Enter Shikari, Fever 333 & Noahfinnce – Motorpoint Arena, Nottingham – 10/02/24

Rou Reynolds of Enter Shikari in Nottingham. Photo by Carrie-Anne Pollard

First support tonight comes from YouTuber turned rock star Noahfinnce. While in some circles his brand of poppy angst filled rock is highly appreciated and loved, it doesn’t quite translate tonight. This just isn’t the right audience – most are probably a decade too old to truly fit into his demographic.

That being said, Noahfinnce – the man and the band – are having a blast, and do manage to pull some heads up in attention. ‘Life’s a Bit’ gets a good amount of cheers, and ‘Scumbag’ (which opens with Noah saying ‘this song is not about JK Rowling and she doesn’t suck…legally’) gets heads nodding with the electro synth beats that Enter Shikari fans can’t help but be drawn to. While I don’t know if the crowd will be flocking to check out Noahfinnce after tonight, he certainly managed to win them over in the moment.

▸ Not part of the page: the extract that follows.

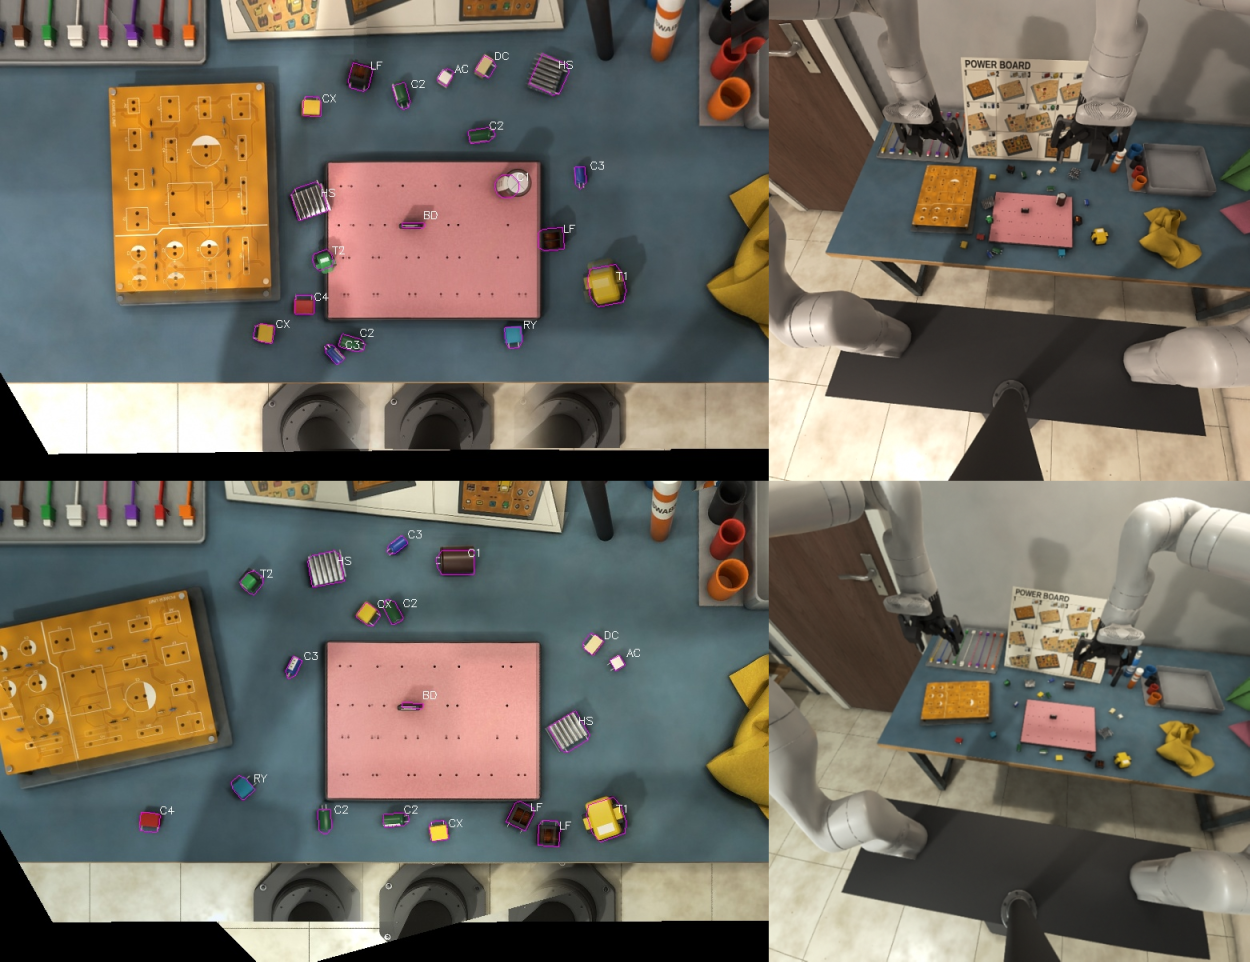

Main support is Fever 333, who, as of the middle of last year, are now a quartet. With Jason Butler at the helm, it’s no surprise when they blast onto the stage with energy and charisma. Opening with ‘Burn It’. Our headliners tonight are no strangers to a political message, and the supports they’ve chosen follow suit. While Noahfinnce talked about transphobia, Fever 333 stack their set with important messages. First, a heartfelt speech in support of Palestine, next a dedicated song – ‘One of Us’ to all women, and of course, the powerful through line of racism, community and justice is on display throughout the whole set.

During each song the crowd grows bigger, the energy increases and Fever 333 feed off of it. While I do think bands like this work better in a more intimate, frenzied setting, the huge scale of the arena doesn’t stop Butler getting into the crowd, standing on the hands of the masses during ‘BITE BACK’ (then apologising for definitely accidentality stomping on someone’s head while out there) They finish the set with ‘Hunting Season’.

Finally, what everyone has been waiting for, Enter Shikari. Vocalist Rou Reynolds appears on stage alone, to open the set with the spoken word ‘System…’ with only the visuals behind to accompany him. Soon though, the rest of the band join, to kick straight into ‘…Meltdown’. All the pent up energy comes rushing out of the audience, screaming the words at the top of their lungs, from start to finish.

Everything about the night is near perfect. The band sound on point, not wavering in energy or talent throughout the full hour and 45 minute show. The visuals that join them on multiple backdrops add an extra layer to the experience – whether it’s to help tell a story, to add a trippy abstract artistic element or to splash a silly 15ft selfie across the screen (I’m looking at you Rob Rolfe)

Before kicking into ‘Bloodshot’ Reynolds climbs to the top of the left light tower, interacting with the screen in a way that makes it look like water. Not one to leave out the other side, later in the set the rest of that band get a little breather, as he makes his way to the top of the right tower to perform a few cut down acoustic tracks, including ‘The Pressure’s On’ and ‘Juggernauts’.

Though this tour is billed as ‘A Kiss For the Whole World’ tour, each album in their 20+ year career is represented on an almost equal footing. Each sitting alongside one another, showing that Enter Shikari aren’t capable of making a dud. Jason Butler joins the band for recent collaboration ‘Losing My Grip’, while during ‘The Sight’ Rou tries (and fails) to make his way around the whole arena’s seating area.

Meanwhile, (badumtish) the set ‘finishes’ on ‘{The Dreamer’s Hotel}‘, before actually finishing on an incredibly nostalgic encore of ‘Sorry You’re Not a Winner’ and of course, ‘A Kiss for the Whole World x’.

Enter Shikari continuously prove that they are a band that thrive and flourish on the live experience. From the tiny basement rooms of yesteryear, to the packed out stadiums of today, Shikari never fail to deliver. Go and see them live. Go. Now.